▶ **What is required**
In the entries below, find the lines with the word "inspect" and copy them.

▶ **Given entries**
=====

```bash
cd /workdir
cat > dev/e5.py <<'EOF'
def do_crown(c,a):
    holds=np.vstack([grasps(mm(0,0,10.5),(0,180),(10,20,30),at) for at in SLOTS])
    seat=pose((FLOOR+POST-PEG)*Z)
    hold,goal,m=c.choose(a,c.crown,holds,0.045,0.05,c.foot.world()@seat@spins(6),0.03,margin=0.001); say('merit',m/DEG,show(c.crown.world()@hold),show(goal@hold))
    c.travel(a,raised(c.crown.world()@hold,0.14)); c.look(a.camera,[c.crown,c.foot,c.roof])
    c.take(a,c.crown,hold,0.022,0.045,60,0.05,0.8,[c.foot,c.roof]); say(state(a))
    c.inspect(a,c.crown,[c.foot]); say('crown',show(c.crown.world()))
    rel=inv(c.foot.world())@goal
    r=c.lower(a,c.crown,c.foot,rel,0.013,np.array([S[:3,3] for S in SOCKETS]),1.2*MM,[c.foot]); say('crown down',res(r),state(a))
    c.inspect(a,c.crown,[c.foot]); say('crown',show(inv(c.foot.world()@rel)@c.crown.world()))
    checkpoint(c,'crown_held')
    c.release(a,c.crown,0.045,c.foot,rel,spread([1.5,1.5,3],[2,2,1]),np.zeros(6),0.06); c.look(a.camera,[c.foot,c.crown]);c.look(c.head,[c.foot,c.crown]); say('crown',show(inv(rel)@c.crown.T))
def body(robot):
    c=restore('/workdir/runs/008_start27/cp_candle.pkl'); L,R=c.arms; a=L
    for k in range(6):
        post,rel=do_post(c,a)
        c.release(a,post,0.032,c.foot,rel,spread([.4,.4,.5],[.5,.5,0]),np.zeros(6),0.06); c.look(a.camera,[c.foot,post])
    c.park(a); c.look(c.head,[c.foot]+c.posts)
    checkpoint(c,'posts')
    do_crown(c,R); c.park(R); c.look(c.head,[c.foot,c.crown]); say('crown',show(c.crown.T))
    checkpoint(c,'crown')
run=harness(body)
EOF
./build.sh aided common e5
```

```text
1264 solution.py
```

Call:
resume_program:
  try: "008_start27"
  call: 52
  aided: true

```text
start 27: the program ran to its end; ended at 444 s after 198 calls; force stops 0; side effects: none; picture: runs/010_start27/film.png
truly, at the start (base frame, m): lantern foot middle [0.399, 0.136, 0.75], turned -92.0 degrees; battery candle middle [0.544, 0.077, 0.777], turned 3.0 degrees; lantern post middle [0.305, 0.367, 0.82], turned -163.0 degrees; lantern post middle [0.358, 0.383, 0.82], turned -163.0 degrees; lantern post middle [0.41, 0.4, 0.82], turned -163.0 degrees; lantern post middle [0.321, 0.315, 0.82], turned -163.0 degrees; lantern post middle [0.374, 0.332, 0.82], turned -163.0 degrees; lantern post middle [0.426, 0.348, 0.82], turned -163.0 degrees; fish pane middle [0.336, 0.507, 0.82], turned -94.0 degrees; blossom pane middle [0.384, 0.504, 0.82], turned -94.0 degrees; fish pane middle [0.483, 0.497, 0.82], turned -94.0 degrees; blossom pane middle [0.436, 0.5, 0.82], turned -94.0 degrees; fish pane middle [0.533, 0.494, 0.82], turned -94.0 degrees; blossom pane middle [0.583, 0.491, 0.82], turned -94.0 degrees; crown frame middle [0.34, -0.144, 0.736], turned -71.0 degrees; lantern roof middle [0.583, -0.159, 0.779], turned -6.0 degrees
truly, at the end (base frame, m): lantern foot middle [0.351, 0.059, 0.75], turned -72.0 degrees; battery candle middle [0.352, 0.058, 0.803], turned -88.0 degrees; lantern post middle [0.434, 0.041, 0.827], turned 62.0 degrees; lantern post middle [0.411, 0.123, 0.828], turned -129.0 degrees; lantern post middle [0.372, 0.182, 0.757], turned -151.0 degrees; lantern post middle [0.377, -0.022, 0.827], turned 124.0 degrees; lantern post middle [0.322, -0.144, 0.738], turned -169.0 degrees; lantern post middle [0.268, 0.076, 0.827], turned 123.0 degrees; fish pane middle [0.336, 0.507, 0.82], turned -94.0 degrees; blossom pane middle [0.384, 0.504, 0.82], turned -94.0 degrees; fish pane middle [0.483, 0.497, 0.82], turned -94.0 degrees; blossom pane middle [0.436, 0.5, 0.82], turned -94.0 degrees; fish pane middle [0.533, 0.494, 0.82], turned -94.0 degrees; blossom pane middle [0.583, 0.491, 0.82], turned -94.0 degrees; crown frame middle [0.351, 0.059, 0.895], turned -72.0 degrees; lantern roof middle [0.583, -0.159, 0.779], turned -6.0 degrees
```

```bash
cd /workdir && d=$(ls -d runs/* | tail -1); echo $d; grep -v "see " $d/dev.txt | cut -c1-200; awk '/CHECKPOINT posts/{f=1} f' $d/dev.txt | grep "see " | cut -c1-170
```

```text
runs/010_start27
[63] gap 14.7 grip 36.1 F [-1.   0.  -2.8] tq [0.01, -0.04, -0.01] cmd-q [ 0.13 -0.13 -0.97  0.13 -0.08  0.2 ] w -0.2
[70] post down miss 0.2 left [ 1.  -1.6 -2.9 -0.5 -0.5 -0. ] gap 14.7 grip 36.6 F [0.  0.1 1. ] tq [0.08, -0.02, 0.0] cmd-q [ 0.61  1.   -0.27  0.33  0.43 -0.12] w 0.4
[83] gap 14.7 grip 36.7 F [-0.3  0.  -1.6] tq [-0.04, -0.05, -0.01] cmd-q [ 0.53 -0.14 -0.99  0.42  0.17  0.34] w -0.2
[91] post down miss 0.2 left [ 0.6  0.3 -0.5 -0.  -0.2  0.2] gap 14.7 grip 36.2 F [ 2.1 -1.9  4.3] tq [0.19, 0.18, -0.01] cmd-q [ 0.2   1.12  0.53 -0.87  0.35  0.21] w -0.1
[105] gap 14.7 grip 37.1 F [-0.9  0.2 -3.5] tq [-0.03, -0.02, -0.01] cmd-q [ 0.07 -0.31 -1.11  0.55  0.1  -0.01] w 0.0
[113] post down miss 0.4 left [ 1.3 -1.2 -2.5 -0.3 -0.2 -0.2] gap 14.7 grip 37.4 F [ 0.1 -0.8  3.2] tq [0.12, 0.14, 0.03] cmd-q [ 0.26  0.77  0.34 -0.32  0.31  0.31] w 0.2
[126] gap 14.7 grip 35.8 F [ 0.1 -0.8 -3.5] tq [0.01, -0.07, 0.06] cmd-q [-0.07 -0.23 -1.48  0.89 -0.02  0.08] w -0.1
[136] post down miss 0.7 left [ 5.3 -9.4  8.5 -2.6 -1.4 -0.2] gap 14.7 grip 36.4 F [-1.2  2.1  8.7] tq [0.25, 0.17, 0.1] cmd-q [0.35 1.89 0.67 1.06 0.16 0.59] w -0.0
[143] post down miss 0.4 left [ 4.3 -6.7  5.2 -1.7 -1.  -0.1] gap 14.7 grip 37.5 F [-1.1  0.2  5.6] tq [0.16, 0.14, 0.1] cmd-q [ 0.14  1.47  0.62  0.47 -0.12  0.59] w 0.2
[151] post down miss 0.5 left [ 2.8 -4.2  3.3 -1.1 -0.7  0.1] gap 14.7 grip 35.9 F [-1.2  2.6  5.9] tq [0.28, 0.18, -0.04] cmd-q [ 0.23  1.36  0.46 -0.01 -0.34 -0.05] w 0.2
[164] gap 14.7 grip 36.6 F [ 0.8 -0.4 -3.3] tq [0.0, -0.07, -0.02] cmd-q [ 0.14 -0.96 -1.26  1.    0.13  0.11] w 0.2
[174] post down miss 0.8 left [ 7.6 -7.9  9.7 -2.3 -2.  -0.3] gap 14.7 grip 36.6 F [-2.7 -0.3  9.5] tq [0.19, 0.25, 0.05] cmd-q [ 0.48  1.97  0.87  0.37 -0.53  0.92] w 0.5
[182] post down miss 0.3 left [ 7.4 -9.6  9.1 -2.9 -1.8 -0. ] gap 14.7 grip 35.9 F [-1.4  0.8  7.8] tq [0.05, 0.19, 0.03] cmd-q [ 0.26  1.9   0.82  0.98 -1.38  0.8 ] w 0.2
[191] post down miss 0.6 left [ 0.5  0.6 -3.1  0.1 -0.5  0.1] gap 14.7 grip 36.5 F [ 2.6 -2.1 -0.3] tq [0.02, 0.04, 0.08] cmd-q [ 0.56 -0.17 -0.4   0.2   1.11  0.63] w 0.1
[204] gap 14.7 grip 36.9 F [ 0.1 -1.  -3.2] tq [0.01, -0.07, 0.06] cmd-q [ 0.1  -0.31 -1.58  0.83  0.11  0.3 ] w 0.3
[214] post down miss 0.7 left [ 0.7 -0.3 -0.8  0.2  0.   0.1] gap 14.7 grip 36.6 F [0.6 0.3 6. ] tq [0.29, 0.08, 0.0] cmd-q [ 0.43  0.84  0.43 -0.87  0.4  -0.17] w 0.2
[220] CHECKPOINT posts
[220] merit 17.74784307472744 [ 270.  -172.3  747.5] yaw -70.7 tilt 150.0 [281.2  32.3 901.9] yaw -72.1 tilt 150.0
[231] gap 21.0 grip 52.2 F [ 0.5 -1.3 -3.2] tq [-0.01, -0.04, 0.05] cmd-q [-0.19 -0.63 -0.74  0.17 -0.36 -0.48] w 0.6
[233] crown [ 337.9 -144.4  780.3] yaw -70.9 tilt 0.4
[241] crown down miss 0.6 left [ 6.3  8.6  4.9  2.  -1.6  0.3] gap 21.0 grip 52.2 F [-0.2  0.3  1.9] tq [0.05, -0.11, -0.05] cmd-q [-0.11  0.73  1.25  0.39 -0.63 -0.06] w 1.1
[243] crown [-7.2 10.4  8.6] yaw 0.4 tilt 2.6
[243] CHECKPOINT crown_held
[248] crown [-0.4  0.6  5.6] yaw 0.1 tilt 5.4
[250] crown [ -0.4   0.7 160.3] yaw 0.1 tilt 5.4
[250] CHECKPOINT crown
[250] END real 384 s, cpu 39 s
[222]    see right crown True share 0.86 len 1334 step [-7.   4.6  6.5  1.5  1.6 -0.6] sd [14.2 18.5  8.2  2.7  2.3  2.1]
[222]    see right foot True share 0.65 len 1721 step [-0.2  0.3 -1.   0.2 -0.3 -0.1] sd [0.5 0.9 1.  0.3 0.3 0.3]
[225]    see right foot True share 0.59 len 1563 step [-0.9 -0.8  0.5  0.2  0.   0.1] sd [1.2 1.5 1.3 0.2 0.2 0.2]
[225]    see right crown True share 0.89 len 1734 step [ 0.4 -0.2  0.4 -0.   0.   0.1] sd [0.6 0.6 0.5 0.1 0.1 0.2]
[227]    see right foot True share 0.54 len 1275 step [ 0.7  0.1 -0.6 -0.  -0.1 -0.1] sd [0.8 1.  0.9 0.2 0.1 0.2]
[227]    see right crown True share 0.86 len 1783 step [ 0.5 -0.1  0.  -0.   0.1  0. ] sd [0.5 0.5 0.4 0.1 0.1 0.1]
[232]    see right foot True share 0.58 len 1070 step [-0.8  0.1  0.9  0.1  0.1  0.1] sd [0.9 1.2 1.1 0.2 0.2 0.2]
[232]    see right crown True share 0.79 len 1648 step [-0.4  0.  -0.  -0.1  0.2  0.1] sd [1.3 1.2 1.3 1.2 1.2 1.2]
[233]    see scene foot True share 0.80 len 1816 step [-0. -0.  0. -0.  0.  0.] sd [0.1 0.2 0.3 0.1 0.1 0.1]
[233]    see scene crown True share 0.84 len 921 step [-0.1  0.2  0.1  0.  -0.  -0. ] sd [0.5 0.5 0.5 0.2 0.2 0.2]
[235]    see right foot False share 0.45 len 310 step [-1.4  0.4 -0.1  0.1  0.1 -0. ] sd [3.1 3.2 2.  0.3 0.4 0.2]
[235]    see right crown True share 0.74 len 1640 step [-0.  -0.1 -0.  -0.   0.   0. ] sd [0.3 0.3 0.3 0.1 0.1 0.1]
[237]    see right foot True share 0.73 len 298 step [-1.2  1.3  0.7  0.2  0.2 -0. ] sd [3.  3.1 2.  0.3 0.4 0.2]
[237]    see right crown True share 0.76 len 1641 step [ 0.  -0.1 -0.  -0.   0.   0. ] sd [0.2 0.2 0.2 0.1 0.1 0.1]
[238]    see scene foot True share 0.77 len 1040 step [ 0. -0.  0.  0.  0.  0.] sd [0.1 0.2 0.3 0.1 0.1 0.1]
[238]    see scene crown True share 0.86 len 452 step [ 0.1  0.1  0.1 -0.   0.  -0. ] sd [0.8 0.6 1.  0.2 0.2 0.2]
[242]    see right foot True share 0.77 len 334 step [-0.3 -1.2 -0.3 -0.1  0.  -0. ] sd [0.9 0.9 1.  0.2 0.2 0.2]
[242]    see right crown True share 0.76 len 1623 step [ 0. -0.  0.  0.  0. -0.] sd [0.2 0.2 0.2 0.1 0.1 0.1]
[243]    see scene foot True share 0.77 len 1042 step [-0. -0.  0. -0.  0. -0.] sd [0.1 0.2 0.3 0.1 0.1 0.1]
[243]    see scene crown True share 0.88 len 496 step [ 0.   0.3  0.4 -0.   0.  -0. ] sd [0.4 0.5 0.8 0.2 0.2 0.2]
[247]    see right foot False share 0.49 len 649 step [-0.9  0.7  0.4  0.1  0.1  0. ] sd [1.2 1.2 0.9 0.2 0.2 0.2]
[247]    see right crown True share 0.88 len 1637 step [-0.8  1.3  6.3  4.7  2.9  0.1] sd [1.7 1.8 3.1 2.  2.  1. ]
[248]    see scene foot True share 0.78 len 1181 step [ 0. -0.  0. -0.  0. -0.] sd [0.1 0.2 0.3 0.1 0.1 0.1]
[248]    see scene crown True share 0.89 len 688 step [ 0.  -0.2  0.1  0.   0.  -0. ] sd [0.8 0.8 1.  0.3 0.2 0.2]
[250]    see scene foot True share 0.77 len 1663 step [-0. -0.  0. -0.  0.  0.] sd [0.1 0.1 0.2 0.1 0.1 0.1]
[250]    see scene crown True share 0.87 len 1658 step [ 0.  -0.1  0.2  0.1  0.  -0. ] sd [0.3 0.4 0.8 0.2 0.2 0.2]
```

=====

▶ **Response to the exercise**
    c.inspect(a,c.crown,[c.foot]); say('crown',show(c.crown.world()))
    c.inspect(a,c.crown,[c.foot]); say('crown',show(inv(c.foot.world()@rel)@c.crown.world()))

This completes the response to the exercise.